Machine Learning and other Artificial Intelligence techniques are driving significant innovations in the geoscience community. The growing use of this technology offers the oil industry a unique way to deal with the massive data deluge that we have been observing over the past 15 years. As opposed to many other industries, the oil and gas E&P market has huge amounts of interpreted data available, and even considering the many data types, scales and formats we handle, it is a rich source of information for Machine Learning.
In all industries, some domain experts are skeptical about Machine Learning and about the risk of relying on a “black box”. Presented this way, it sounds scary. If we dig a little into history, however, we realize that neural networks, in addition to manipulating simple mathematical objects, are the products of hundreds of years of research by the some of the world’s most brilliant scientists. They rely on strong but simple mathematical foundations. As technology is evolving very fast, and as we are faced with the Big Data challenge, it becomes critical for us as geoscientists, to apprehend and understand these simple techniques. The G&G community has a deep understanding of the data required to conduct successful field studies, and machine learning can help extract hidden information from that data. This combination is the ideal solution for conducting successful predictive analytics.
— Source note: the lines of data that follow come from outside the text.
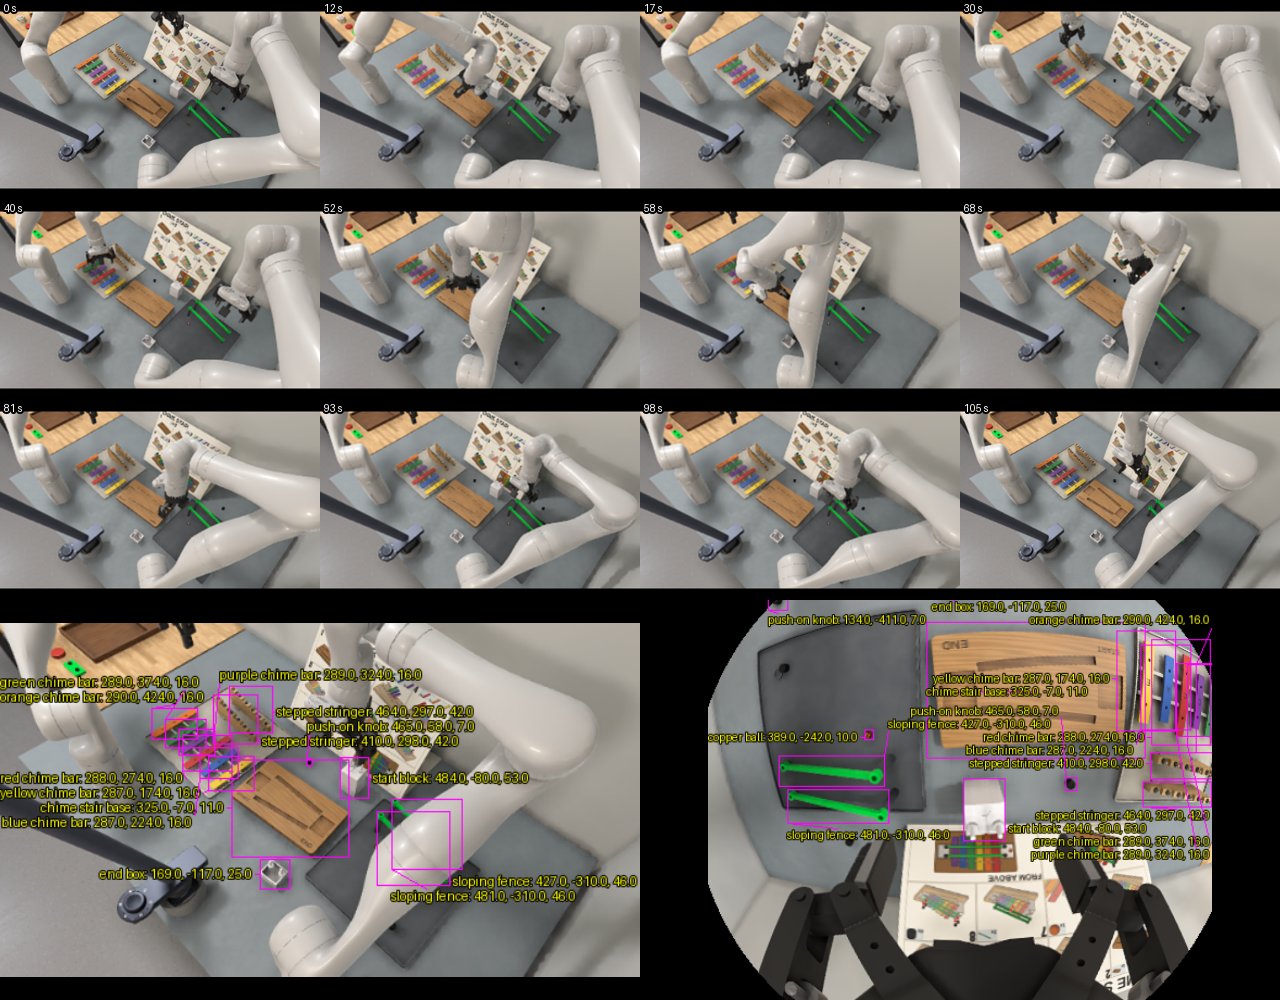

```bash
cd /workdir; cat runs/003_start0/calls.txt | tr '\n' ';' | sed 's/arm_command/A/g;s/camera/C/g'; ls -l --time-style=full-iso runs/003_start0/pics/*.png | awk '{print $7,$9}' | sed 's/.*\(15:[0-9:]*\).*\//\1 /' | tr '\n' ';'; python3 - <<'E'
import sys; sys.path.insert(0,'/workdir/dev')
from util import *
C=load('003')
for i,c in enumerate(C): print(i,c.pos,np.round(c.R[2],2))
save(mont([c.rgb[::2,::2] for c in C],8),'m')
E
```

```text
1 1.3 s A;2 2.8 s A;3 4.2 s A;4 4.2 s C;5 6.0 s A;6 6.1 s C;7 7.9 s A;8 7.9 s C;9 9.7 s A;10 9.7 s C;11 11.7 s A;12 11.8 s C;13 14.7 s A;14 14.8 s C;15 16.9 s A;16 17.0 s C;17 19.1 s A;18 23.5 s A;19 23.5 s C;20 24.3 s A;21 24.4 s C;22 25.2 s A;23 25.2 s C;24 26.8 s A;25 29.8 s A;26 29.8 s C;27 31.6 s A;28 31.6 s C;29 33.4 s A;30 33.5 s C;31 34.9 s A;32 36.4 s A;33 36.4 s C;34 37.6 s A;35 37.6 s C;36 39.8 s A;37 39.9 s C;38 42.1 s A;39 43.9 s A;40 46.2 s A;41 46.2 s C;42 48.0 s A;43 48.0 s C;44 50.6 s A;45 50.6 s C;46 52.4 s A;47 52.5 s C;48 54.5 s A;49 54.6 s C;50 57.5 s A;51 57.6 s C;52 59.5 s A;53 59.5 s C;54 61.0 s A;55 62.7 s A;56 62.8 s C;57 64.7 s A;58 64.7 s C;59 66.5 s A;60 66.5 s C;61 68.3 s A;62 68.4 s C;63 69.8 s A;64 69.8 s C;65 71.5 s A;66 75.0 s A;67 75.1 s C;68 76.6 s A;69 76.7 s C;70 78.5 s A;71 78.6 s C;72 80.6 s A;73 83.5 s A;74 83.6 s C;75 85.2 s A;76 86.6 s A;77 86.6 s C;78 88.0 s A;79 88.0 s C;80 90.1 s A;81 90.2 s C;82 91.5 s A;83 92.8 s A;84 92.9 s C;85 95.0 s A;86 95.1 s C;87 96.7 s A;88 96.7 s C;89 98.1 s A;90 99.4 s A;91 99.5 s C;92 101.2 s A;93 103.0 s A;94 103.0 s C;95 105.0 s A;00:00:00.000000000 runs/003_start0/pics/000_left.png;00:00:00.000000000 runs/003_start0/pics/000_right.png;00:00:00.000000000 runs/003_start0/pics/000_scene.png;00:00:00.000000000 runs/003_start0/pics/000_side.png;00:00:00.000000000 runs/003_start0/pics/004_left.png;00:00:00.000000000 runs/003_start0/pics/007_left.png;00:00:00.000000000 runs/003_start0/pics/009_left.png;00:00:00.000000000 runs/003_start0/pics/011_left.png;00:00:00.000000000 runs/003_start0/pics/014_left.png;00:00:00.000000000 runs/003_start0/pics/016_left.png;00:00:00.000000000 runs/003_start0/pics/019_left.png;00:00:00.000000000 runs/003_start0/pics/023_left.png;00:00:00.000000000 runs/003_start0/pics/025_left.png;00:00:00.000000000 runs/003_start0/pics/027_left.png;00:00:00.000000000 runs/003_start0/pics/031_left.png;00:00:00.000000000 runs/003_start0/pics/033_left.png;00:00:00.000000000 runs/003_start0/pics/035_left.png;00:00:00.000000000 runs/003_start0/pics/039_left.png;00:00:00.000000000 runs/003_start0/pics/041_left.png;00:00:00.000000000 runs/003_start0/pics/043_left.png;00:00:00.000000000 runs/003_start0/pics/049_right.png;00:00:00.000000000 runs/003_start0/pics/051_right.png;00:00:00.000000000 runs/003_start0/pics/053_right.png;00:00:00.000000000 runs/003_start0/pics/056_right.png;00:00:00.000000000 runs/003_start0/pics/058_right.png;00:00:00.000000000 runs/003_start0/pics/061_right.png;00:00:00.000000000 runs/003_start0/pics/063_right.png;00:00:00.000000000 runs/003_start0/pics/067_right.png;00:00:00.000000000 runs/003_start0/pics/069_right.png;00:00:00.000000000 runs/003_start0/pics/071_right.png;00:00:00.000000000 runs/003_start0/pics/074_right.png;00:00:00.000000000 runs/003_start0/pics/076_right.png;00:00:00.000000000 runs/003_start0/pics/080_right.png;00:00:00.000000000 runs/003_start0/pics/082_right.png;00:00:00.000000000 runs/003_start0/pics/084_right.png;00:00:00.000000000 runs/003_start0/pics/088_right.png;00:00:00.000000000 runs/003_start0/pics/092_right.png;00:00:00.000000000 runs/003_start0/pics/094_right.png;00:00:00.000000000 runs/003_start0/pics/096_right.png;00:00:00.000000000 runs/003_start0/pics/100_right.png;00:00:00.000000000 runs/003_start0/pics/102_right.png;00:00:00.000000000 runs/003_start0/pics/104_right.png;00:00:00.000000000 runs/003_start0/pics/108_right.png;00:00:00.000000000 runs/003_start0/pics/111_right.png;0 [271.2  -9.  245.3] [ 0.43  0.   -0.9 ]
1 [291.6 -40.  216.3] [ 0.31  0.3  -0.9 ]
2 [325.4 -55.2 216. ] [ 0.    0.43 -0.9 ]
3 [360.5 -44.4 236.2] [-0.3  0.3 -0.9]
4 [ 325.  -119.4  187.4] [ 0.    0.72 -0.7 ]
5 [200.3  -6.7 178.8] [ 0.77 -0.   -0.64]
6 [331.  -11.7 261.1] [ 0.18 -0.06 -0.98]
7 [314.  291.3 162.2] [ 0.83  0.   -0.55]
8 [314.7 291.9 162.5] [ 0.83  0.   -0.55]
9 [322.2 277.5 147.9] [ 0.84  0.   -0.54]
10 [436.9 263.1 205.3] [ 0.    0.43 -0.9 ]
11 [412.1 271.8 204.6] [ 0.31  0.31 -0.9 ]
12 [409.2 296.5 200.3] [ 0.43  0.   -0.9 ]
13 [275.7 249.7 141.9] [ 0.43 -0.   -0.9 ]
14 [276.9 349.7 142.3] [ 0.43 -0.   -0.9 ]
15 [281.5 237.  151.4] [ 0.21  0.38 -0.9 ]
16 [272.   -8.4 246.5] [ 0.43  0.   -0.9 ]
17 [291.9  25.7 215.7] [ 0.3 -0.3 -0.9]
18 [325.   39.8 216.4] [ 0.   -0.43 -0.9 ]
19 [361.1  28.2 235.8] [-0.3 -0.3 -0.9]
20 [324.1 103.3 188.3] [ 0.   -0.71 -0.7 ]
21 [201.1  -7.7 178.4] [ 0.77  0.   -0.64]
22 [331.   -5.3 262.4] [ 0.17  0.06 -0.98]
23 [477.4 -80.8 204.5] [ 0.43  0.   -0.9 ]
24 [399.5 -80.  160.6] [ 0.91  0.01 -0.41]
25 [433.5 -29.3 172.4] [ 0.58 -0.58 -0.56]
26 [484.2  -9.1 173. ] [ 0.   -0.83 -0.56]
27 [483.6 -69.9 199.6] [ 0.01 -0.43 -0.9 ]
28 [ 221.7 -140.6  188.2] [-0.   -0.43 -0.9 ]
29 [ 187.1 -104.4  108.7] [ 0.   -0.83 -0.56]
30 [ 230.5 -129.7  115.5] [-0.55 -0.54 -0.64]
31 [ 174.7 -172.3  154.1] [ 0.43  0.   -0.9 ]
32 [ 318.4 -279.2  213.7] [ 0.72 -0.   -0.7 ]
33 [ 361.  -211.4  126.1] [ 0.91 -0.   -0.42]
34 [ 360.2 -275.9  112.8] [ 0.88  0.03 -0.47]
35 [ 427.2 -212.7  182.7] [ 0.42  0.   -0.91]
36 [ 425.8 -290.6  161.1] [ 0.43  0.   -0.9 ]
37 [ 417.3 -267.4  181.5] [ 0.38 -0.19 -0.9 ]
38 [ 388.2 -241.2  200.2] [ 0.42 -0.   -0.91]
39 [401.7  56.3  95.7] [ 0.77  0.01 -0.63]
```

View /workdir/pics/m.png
Machine Learning has brought additional insights to the oil industry when deterministic methods cannot easily describe geology from geophysical data. The determination of facies distribution, with well or seismic data, is a great example of the ability of Machine Learning to efficiently transform data into geological information. DNNA (Democratic Neural Network Association) has successfully been used to estimate the probability of rock-type distribution from prestack and poststack data in various geological contexts. The DNNA approach has shaped information in such a way as to make it easier for interpreters and reservoir modelers to make decisions. In such areas as reservoir connectivity stemming from laminated sands, or prediction of heterogeneous diagenetic effects on limestone, the use of DNNA Machine Learning has brought new insights to geoscientists.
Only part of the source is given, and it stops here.